You can also use address reservations to combat the problem of running out of addresses. Address reservations is a technique by which your DHCP servers reserve a specific address for a specific PC. For example, most of the time, you would use a static IP address on your servers. You can either hard code the desired IP address into your servers or implement a DHCP reservation for those servers. This technique doesn’t work for all servers, as some servers require a hard-coded IP address. However, the reservation technique isn’t just for servers. If your clients must have network access at all times, you can reserve addresses for them. By reserving an address, the clients are guaranteed IP addresses at any time.

Overlapping IP addresses
When you have multiple DHCP servers, if you don’t carefully sequence the TCP/IP numbers they can offer, you can sometimes run into accidental address duplication—that is, duplication by another DHCP server. DHCP servers each contain scopes of addresses that they can assign to clients. All of the combined scopes make up a super scope.

This organizational layout protects your network from address duplication. However, some types of DHCP servers don’t check the network for the existence of other DHCP servers, let alone check the address range with which the other servers are working. Therefore, if you find IP addresses are being duplicated, check your DHCP servers to make sure each server contains a unique scope.

Mismatched addresses
Much more common in larger organizations, mismatched IP addresses can also cause DHCP failures. An IP address is composed of a network number followed by a computer number. A subnet mask differentiates between the two numbers. For example, a subnet mask of 255.255.0.0 tells Windows that the first two numbers compose the network number, while the last two numbers are the computer number.

The problem occurs when IP addresses with different subnet masks are used on the same network segment. For example, suppose that you had one DHCP server assigning IP addresses that fell into the 255.255.0.0 format, while another DHCP server was assigning addresses in the 255.255.255.0 format. According to books I’ve read, the client PCs should still be able to communicate with each other. However, my own personal experience has shown me that unless the two address formats exist on two different segments, the PCs in question will have trouble communicating.

In the few times that I’ve seen such an arrangement, the machines with the 255.255.0.0 address format were able to communicate with other PCs using the 255.255.0.0 format but not with the machines using the 255.255.255.0 format. The reverse was also true. The machines with the 255.255.255.0 address format were able to communicate with other machines using the 255.255.255.0 format but not with the machines using the 255.255.0.0 address format.

To avoid possible communications problems between machines with such mismatched addresses, make sure all your DHCP scopes conform to a common subnet mask format.

Rogue DHCP servers
Prior to the release of Windows 2000, it was actually possible for a hacker to place his or her own DHCP server onto a network and cause some serious chaos. An unauthorized DHCP server can duplicate IP addresses or assign clients invalid addresses with information that won't connect them to the Internet or other network resources.
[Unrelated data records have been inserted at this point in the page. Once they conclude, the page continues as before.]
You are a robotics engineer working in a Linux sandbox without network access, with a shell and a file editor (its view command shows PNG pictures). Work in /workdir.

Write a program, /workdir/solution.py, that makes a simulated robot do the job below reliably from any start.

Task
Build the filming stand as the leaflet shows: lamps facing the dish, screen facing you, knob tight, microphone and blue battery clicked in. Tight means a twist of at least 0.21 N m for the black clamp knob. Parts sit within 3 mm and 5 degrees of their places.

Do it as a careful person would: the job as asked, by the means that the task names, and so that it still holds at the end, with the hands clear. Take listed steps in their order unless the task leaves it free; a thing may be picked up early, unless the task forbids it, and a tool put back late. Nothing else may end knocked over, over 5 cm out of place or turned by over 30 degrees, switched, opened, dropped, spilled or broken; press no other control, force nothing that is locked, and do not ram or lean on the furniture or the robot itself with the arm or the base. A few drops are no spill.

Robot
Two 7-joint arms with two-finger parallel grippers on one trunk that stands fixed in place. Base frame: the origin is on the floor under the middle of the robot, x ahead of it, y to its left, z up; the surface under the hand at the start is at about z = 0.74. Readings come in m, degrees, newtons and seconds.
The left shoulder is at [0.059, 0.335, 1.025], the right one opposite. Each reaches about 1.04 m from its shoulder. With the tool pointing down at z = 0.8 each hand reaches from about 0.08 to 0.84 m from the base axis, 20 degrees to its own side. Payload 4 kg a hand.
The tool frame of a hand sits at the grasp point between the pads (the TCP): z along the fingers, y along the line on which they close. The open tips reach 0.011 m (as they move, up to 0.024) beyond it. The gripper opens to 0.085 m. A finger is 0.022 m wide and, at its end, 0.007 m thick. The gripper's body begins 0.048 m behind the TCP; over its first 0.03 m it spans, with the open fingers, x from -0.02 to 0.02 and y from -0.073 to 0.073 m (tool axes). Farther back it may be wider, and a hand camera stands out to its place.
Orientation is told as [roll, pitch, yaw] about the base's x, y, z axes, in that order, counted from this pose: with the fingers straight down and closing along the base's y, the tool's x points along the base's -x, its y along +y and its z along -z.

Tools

Fortunately, Windows 2000 protects against this. When you install DHCP services on a Windows 2000 server, Windows requires you to specifically authorize the new DHCP server to service the network.

Service failure
When using Windows NT or Windows 2000 as the operating system on your DHCP servers and a DHCP failure occurs, it’s important to remember that DHCP is service based. One of the first things you should check in such a situation is whether or not the DHCP service is still running. In some situations, correcting the problem may be as simple as restarting the service.

Conclusion
Your DHCP servers are a very important part of your network, and having a problem at the DHCP level can cause considerable user downtime. Once you know some of the major causes of DHCP failures, you’ll have an easier time recovering from the failure or preventing another such failure later.